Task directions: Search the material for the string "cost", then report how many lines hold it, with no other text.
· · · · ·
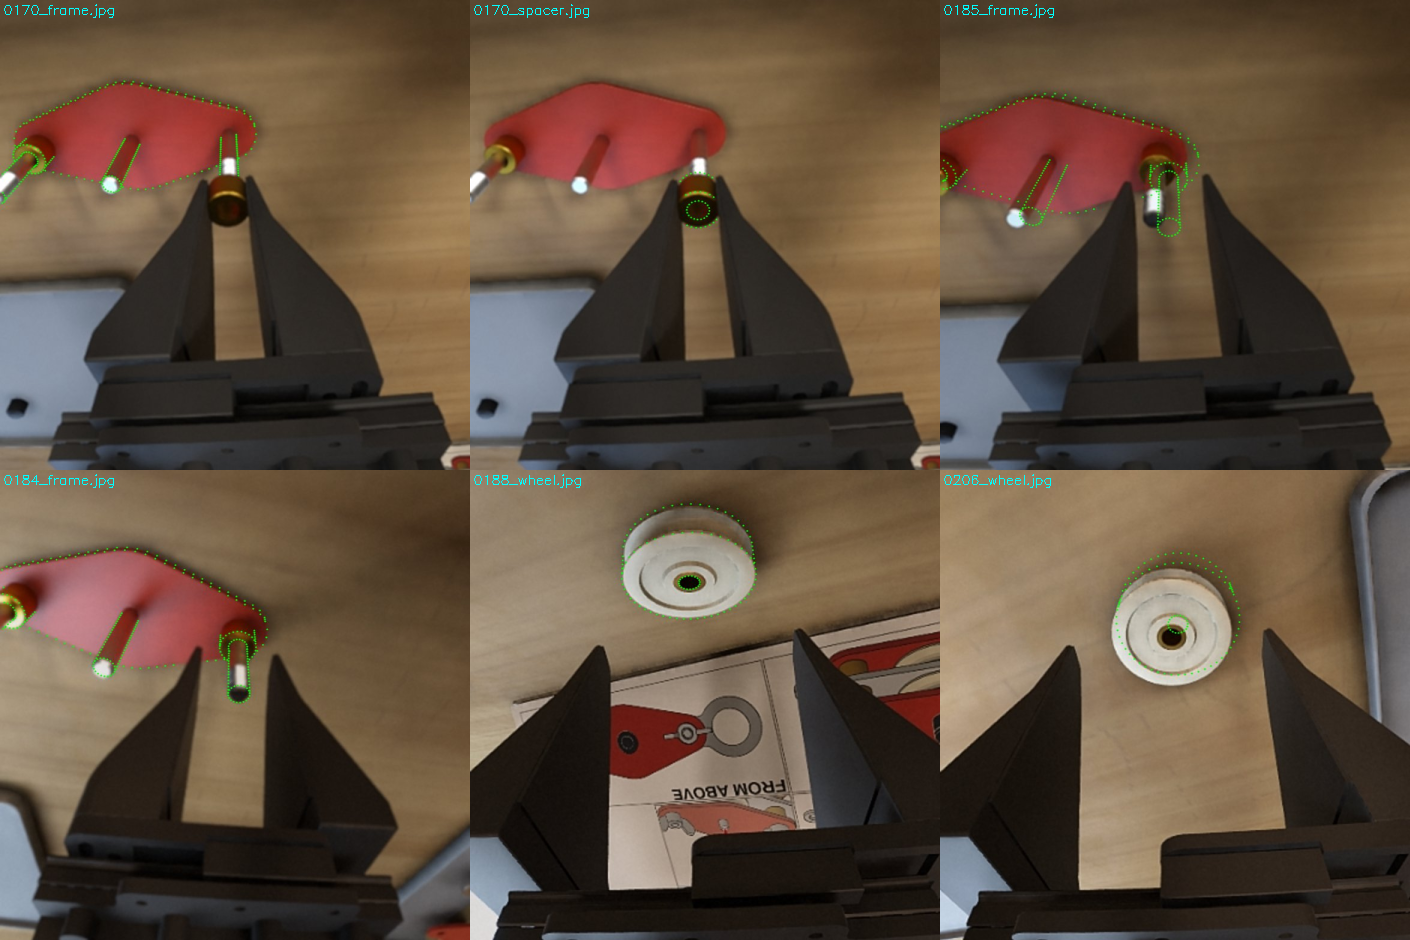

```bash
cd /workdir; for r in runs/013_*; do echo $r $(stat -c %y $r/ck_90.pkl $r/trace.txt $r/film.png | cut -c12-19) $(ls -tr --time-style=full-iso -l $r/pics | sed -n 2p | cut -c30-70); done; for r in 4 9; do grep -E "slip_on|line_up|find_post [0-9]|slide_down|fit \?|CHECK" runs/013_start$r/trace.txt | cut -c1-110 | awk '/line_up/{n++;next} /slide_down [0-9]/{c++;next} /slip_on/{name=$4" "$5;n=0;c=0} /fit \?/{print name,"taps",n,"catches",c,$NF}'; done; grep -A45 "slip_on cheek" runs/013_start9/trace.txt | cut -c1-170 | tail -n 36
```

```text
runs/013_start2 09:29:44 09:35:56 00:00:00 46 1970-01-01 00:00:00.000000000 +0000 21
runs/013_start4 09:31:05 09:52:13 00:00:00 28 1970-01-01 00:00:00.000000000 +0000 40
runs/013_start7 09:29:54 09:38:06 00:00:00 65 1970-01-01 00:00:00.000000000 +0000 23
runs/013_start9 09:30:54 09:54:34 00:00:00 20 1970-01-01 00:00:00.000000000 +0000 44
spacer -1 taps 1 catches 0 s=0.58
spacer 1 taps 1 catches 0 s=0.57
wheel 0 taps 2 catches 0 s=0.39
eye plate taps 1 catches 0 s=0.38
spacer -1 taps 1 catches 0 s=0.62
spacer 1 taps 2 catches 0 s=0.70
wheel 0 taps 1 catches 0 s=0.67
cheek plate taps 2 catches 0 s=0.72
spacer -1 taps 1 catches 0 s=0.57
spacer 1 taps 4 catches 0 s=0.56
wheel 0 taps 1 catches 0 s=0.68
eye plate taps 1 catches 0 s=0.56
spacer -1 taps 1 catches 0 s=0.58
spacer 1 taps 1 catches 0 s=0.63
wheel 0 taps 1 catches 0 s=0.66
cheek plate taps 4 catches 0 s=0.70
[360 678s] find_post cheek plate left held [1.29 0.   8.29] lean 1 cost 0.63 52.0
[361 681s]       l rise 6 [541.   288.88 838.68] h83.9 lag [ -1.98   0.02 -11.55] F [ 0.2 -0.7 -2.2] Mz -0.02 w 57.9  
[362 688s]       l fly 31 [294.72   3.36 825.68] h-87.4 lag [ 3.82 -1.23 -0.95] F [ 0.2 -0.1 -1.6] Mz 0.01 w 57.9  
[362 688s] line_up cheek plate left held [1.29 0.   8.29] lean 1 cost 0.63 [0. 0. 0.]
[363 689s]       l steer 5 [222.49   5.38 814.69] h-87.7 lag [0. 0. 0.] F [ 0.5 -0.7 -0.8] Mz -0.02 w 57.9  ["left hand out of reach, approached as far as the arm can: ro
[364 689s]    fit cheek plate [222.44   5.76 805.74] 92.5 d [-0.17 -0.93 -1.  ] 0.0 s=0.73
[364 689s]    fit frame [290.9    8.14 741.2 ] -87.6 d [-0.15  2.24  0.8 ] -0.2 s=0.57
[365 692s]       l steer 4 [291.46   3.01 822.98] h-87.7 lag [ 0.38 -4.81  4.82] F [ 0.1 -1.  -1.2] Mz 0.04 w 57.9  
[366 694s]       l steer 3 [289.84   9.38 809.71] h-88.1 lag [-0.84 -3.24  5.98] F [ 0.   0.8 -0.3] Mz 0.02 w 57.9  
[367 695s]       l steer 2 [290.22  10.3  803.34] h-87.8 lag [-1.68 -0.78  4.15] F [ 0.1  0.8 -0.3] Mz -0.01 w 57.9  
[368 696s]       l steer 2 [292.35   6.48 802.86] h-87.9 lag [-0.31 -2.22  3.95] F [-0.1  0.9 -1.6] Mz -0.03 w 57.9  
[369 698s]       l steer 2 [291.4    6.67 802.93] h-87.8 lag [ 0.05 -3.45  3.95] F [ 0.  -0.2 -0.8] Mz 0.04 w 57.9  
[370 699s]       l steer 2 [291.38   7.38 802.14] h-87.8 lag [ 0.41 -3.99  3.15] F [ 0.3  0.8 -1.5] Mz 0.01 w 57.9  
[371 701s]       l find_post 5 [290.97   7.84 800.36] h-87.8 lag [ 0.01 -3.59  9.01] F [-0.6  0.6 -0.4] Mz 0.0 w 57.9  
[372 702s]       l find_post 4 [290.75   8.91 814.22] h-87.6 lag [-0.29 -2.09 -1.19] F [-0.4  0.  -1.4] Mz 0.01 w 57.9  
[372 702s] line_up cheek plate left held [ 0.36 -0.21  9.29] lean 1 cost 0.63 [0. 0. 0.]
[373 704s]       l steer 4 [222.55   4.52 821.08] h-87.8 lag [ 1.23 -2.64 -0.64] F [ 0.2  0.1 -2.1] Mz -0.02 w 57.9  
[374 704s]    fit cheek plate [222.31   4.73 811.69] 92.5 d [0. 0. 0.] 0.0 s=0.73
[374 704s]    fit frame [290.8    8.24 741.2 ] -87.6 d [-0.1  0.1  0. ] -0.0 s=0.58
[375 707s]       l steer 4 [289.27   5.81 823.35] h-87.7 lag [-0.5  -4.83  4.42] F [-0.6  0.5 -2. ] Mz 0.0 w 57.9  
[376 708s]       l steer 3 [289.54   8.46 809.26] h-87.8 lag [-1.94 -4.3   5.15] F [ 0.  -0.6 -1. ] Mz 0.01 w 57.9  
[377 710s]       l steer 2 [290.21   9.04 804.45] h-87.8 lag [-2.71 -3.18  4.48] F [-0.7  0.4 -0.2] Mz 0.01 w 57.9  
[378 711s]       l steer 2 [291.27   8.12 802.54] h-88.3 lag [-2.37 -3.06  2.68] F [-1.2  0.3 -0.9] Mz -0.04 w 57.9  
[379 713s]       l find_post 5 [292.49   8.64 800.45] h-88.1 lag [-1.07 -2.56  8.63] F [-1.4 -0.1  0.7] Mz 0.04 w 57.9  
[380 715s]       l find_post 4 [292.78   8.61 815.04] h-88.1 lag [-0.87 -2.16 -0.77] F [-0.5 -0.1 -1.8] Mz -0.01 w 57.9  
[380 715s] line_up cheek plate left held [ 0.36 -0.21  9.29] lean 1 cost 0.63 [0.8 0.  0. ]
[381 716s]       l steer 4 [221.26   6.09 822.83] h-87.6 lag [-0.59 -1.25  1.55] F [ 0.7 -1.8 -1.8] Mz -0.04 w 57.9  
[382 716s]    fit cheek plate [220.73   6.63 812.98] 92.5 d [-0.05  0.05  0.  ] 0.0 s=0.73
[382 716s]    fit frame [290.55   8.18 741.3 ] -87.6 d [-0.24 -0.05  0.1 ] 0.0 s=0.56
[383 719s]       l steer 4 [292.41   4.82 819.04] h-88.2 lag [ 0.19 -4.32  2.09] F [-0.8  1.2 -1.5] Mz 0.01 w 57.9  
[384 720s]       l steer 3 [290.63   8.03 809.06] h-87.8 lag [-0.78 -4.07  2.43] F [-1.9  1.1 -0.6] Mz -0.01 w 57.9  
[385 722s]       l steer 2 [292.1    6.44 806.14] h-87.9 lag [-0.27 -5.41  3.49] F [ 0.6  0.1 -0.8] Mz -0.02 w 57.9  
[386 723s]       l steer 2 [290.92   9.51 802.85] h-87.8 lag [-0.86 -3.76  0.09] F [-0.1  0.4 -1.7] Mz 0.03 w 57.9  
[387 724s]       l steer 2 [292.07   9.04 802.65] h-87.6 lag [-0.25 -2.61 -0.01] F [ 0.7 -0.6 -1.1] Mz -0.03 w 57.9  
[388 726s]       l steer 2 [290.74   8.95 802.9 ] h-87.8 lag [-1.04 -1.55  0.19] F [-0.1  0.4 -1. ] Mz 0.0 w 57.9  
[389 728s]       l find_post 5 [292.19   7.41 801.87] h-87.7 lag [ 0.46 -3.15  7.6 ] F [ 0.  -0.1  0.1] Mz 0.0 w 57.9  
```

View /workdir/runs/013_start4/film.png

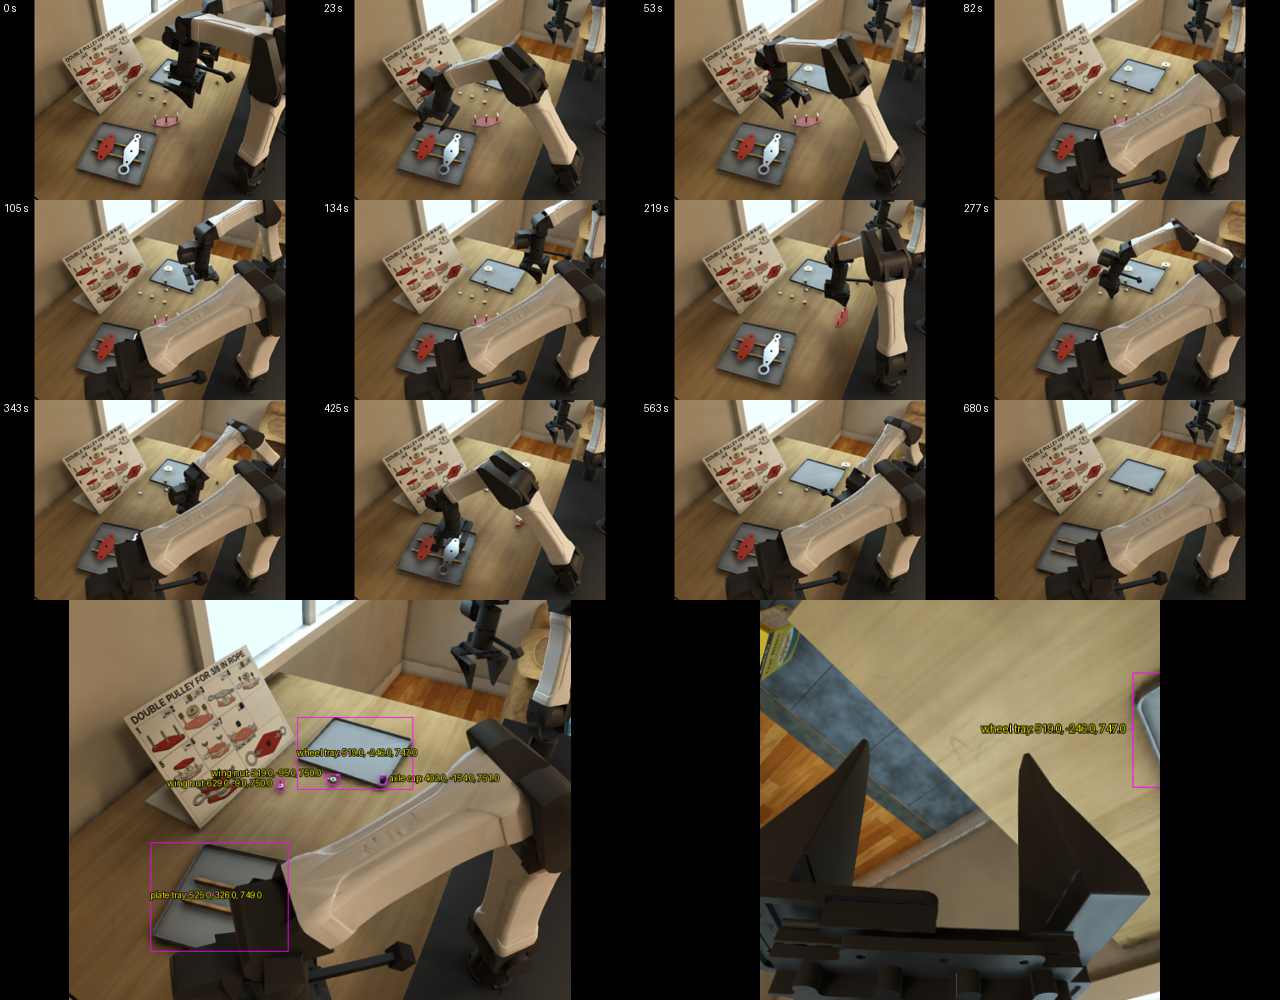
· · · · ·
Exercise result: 4